Despite all of the volatility and the substantial correction in the market, long-term bitcoin holders are still deep in the money.
Macroeconomic Backdrop
Liquidity, liquidity, liquidity. You’ve heard it before, but this is the reality in financial markets right now. The rising tide of ever-more liquidity lifts all boats. Notably, rising inflationary factors across the global economic system have pushed real yields to record lows. Relatedly, the S&P 500 and the Nasdaq continued to break record highs each and every trading day to close the month, reflecting the phenomenon that markets are merely a reflection of additional liquidity injections.
The most recent Consumer Price Index print came in at 5.0% year over year, putting real yields across the bond market near or at record lows.
Negative-yielding debt as a percentage of global debt continues its gradual ascent, as central banks have ramped up quantitative easing programs to keep yields suppressed, as the world remains engorged in debt.
The combined balance sheets continue to climb as a percentage of GDP in G4 nations, recently passing 50%. Central banks now find themselves as the dominant player in the sovereign debt markets, as investors.
This past month, real yields on “high yield bonds” turned negative in an historic move, in another move that will be remembered as a sign post during the final crack up boom of the central bank fueled everything bubble.
Final Word
Over the months ahead, a re-accumulation period should be expected as convicted accumulators clean up the supply held by those 2021 investors continuing to exit positions underwater, or at breakeven price.
The prolonged negative funding on perpetual swap contracts and low-rolling yields in the futures market signal that sentiment is very bearish. This is quite similar to how the market reacted following the crash of March, 2020, where derivatives funding stayed negative for a prolonged period of time during a sustained accumulation period for months on end.
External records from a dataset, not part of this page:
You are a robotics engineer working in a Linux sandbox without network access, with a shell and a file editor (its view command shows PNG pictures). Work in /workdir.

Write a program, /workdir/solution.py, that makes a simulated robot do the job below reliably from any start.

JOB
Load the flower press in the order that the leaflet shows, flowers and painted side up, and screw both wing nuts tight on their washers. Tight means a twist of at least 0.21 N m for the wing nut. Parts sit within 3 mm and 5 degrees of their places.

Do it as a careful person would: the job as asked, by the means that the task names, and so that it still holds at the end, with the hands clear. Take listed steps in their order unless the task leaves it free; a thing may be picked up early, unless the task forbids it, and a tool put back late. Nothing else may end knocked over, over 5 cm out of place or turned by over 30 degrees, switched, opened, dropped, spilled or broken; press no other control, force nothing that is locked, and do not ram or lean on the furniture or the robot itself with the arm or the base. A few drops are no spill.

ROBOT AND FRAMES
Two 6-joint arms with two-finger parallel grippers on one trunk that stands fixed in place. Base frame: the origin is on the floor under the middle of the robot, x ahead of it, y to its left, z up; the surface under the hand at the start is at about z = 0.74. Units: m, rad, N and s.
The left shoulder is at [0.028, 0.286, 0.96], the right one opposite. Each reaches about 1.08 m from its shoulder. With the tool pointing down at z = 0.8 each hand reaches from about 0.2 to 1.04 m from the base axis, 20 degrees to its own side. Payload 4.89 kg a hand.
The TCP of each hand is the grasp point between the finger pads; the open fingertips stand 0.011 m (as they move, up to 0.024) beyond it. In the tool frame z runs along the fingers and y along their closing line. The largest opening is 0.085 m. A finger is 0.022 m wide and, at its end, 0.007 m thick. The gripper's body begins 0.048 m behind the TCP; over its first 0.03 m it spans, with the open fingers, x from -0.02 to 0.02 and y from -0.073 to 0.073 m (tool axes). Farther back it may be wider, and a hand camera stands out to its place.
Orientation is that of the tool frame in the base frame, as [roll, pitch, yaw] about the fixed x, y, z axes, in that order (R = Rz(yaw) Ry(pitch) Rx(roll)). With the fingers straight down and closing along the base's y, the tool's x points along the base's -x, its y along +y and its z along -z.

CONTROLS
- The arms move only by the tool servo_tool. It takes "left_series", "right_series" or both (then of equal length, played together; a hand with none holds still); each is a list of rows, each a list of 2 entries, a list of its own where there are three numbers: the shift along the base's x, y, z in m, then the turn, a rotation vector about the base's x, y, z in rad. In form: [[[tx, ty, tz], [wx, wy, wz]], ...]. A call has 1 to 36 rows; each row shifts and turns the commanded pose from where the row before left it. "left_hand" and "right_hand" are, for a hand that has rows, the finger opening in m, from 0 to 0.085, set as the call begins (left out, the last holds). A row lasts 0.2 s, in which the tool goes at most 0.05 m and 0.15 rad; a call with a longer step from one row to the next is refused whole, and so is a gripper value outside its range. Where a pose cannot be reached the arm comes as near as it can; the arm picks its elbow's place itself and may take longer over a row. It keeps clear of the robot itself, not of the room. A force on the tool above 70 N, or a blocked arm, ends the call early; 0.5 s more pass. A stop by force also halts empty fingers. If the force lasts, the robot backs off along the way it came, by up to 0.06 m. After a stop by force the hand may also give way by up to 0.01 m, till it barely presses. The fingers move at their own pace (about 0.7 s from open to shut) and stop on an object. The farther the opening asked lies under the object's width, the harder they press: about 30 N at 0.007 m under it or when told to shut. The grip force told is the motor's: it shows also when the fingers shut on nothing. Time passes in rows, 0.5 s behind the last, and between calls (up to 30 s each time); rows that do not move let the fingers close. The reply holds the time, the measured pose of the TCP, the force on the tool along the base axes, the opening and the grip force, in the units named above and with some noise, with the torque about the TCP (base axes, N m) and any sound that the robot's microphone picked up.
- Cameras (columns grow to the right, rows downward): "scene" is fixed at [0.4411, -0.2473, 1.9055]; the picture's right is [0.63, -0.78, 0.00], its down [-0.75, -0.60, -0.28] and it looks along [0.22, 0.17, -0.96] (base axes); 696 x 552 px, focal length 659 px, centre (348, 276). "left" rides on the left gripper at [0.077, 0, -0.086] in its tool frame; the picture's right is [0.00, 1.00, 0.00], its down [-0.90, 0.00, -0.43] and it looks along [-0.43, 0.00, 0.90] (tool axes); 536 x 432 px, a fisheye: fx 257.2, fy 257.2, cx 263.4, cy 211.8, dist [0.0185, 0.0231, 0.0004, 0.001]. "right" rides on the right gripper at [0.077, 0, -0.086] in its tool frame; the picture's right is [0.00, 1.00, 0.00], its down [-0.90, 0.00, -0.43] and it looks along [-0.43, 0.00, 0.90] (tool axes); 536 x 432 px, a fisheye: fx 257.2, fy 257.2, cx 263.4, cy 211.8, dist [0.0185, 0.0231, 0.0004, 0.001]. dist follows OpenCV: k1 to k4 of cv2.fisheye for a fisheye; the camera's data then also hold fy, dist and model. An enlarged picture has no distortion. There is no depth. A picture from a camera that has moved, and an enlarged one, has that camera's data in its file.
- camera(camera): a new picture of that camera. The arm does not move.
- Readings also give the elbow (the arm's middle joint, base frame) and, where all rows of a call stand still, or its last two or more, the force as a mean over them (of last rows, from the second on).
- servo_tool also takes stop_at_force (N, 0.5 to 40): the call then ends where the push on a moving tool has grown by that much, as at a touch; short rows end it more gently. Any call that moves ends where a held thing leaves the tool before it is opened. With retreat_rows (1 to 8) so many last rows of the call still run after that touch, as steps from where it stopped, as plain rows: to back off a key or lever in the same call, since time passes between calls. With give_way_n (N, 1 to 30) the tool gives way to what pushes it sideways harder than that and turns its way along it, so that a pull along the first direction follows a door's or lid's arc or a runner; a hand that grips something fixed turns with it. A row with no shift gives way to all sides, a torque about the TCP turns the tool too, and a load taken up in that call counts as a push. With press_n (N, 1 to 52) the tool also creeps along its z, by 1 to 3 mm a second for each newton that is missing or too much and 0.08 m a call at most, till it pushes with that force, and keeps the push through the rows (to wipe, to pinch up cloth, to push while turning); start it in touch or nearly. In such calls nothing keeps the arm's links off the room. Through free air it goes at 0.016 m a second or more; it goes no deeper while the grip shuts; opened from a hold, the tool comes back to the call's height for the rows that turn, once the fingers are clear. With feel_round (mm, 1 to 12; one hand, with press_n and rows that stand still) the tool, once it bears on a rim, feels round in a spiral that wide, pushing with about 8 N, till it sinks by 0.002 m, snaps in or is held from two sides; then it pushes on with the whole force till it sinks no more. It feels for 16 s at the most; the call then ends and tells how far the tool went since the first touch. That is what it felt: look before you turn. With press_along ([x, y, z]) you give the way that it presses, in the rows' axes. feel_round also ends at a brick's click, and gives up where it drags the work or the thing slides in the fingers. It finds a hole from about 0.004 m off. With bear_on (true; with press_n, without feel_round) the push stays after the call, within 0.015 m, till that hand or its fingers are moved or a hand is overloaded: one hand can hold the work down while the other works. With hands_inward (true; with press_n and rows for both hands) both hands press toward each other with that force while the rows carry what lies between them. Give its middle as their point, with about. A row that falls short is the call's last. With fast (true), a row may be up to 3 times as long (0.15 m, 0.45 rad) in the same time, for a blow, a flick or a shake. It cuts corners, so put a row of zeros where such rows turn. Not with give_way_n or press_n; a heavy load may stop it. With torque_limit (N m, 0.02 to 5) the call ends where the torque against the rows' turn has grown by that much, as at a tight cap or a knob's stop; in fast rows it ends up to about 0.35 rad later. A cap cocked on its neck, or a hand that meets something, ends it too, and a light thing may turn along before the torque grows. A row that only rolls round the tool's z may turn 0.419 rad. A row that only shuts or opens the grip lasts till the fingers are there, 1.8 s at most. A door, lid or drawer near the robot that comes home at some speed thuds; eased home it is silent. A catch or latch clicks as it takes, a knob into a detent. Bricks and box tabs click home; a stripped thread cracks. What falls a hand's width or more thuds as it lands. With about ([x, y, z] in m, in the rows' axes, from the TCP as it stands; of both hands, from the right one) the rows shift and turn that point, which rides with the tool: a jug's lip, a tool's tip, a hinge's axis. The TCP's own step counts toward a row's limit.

In our view, a very similar outcome is probable.
In the event of a crash in the legacy markets, bitcoin would likely see further downside momentum due to the implicit dollar squeeze that brings about a market sell-off. While this scenario is certainly possible, any such scenario would likely be met with increasing amounts of fiscal stimulus and central bank easing, due to the dynamics covered above.
At the end of the day, Bitcoin is far and away the most antifragile network in the world, and is humanity’s best shot for freedom and liberty in the digital age.
The road to usurping the global monopoly over monetary policy was never going to occur without hiccups, or in linear fashion. This should be expected. The market cap was cut in half from $1.2 trillion to $600 billion in two months, nearly half the hash rate was unexpectedly upended and forced to relocate, and yet, the Bitcoin Network continues to function exactly as designed. Tick tock, next block. Bitcoin does not care.
There is a cohort of individuals and entities that are buyers at any price. Read that again if you have, and internalize it, because this is the reality. There is a growing fanatical cult of bitcoin proponents around the world that are buyers at any price.
At. Any. Price
This is a feature, not a bug, and as a result, due to the dynamics of currency competition coupled with the winner take all dynamics of networks in the digital age, bitcoin will emerge victorious, with price serving as the scoreboard.